O ASPSP se situa no Oceano Atlântico(00º55.1’N,029º20.7’W), distando 1010 Km da cidade de Natal (RN), Brasil. A única ilha habitavél é a Belmonte que tem 5380 m², tudo isso é no meio do Oceano Atlântico, onde o apoio mais próximo é Fernando de Noronha, que está a dois dias de navegação a barco. O arquipélago é considerado um dos lugares mais inóspitos do Brasil.

Em 1998, foi inaugurada a Estação Científica na Ilha Belmonte, dando início ao PROARQUIPÉLAGO. A presença permanente de cientistas na estação Científica justifica a habitabilidade no Arquipélago, fundamental para obter o reconhecimento internacional como território brasileiro e manter o direito das 200 milhas náuticas adjacentes. Todos os cientistas têm que passar por um treinamento da Marinha do Brasil, antes de viajar para o ASPSP. O treinamento tem duração de uma semana e aborda diversos assuntos, entre os quais estão: sobrevivência no mar, combate a incêndio, comunicação via rádio, primeiro socorros, etc.

Viajei para a base da Marinha do Brasil em Natal (RN), para receber as últimas instruções. Lá conheci Marcelo e Kiko, e encontrei o Werner, que havia feito o treinamento Pre-arquipelago comigo. Esses foram os pesquisadores que formaram, junto comigo, a expedição 109.

No dia seguinte partimos de avião para o arquipélago de Fernando de Noronha, onde passamos um dia antes de embarcar no barco de pesca “Transmar II” que nos levaria até a nossa próxima parada, o Arquipélado de São Pedro e São Paulo. Viajamos por dois dias, vendo apenas céu e mar, até chegarmos ao nosso destino.
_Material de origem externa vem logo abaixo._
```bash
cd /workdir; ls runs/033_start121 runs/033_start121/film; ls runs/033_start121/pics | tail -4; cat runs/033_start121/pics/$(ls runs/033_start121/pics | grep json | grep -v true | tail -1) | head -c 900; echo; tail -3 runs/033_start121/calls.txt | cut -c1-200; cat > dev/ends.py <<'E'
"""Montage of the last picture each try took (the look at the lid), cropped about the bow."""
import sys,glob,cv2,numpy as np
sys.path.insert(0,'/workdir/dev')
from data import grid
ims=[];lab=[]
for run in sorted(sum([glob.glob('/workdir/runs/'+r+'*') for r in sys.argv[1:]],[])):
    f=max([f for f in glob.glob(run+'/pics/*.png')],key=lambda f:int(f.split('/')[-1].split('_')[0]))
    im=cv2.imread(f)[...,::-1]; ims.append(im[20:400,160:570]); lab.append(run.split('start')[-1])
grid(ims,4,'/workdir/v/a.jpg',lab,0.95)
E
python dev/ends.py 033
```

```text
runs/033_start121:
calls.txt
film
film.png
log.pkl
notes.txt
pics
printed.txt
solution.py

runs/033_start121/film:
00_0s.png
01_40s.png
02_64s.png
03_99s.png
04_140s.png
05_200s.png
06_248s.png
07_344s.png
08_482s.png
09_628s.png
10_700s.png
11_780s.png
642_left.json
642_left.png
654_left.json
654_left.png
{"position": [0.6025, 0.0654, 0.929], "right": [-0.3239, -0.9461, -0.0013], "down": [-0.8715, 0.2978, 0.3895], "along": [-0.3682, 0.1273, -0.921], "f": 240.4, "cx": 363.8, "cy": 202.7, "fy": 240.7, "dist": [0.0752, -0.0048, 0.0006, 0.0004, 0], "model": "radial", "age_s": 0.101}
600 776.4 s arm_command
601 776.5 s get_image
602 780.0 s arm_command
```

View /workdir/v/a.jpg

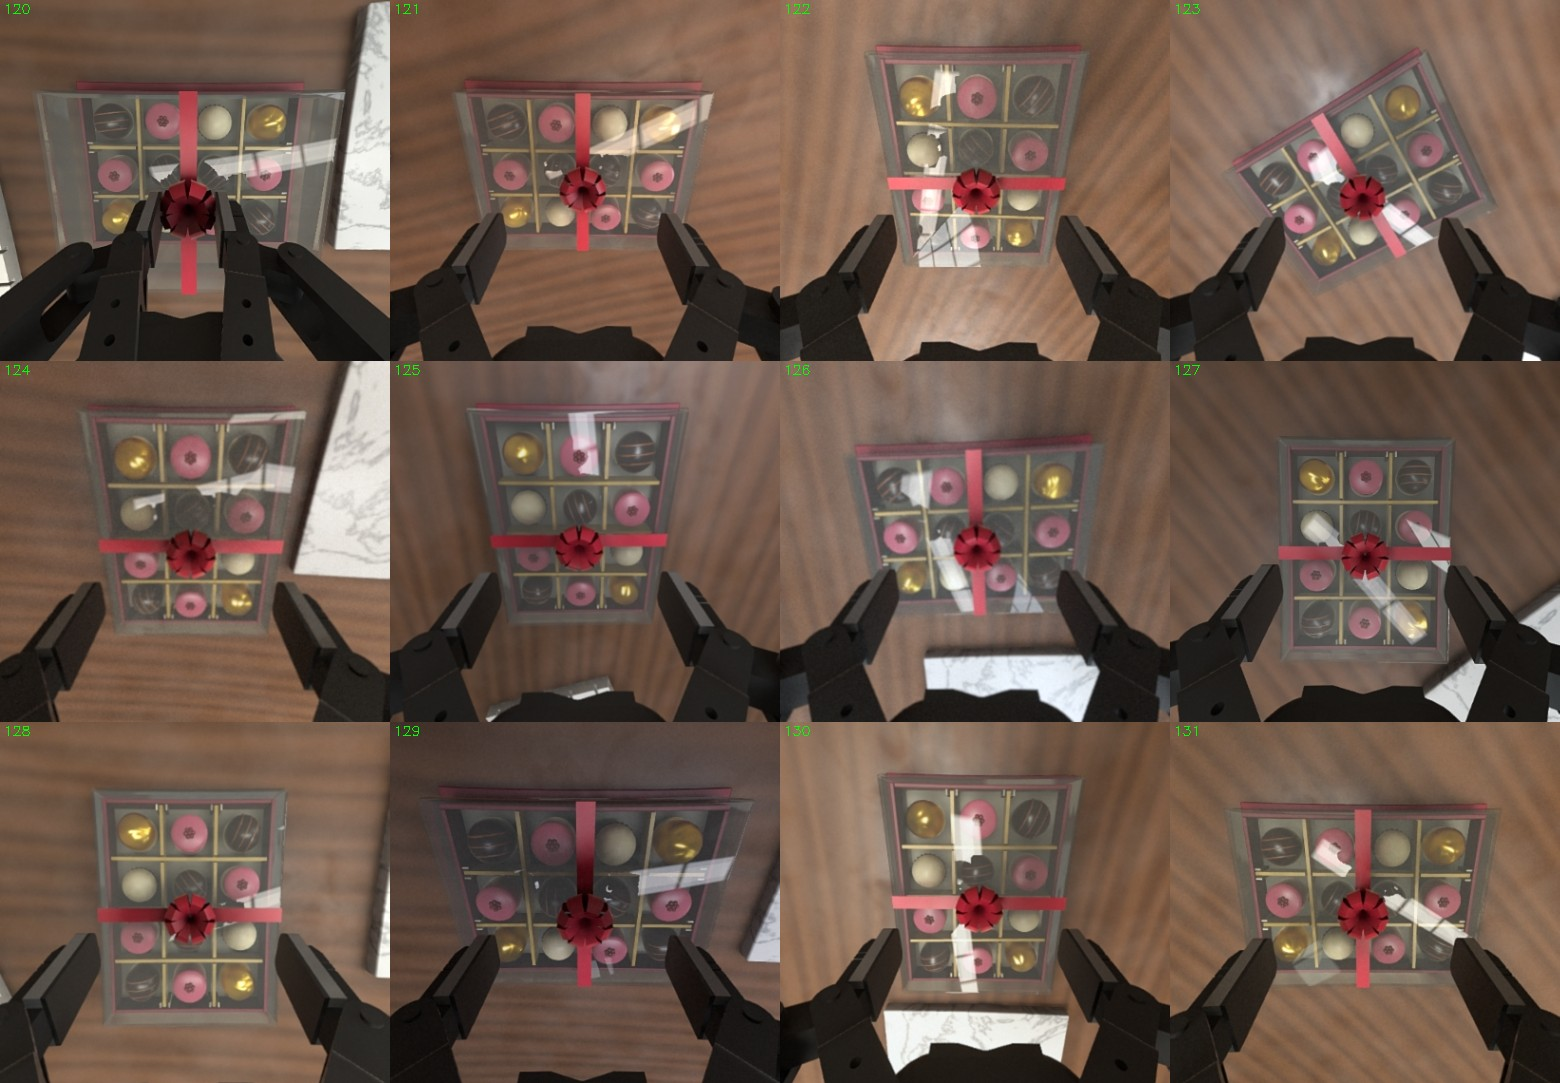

A primeira olhada para o ASPSP causa um sentimento estranho, mas agradável, é uma mistura de ansiedade com alegria, incerteza se é apenas um sonho ou realidade, para muitos o maior sentimento é o de alívio daqueles balanços do barco; para aqueles que não sentem o mau estar do balanço, o sentimento maior é o de satisfação de estar chegando ali. Paralelamente, e tão intenso como esses sentimentos, vem a certeza de ter sido abençoado por Deus, por estar tendo a oportunidade que pouquissímas pessoas tiveram ao passar por esse mundo.

Falamos rapidamente com aqueles que estão se despendindo do local, porque o barco de pesca que estava dando suporte a eles tem pressa de partir, mas ainda aproveitamos para tirar uma foto, que é tradicionalíssima e que não falha em nenhuma das trocas de turma.

 

Nós que estamos chegando, trazemos na mala o espírito aventureiro, a vontade de conhecer e aproveitar cada lugarzinho existente aqui, para que quando chegue a nossa hora de partir, possamos fazer isso com a consciência de que aproveitamos ao máximo esses acelerados quinze dias. Mergulhamos muito durante os dias, na enseada e fora dela. Não vimos nenhum tubarão durante os mergulhos, apesar de saber que eles estavam por ali. Mergulhamos com golfinhos, arrarias, barracudas e várias outras espécies de peixe. A biodiversidade é espetacular e os mergulhos são sempre melhores que os anteriores. Águas cristalinas e mornas, com diversos locais para serem explorados; o lugar é digno de um documentário de Jacques Cousteau.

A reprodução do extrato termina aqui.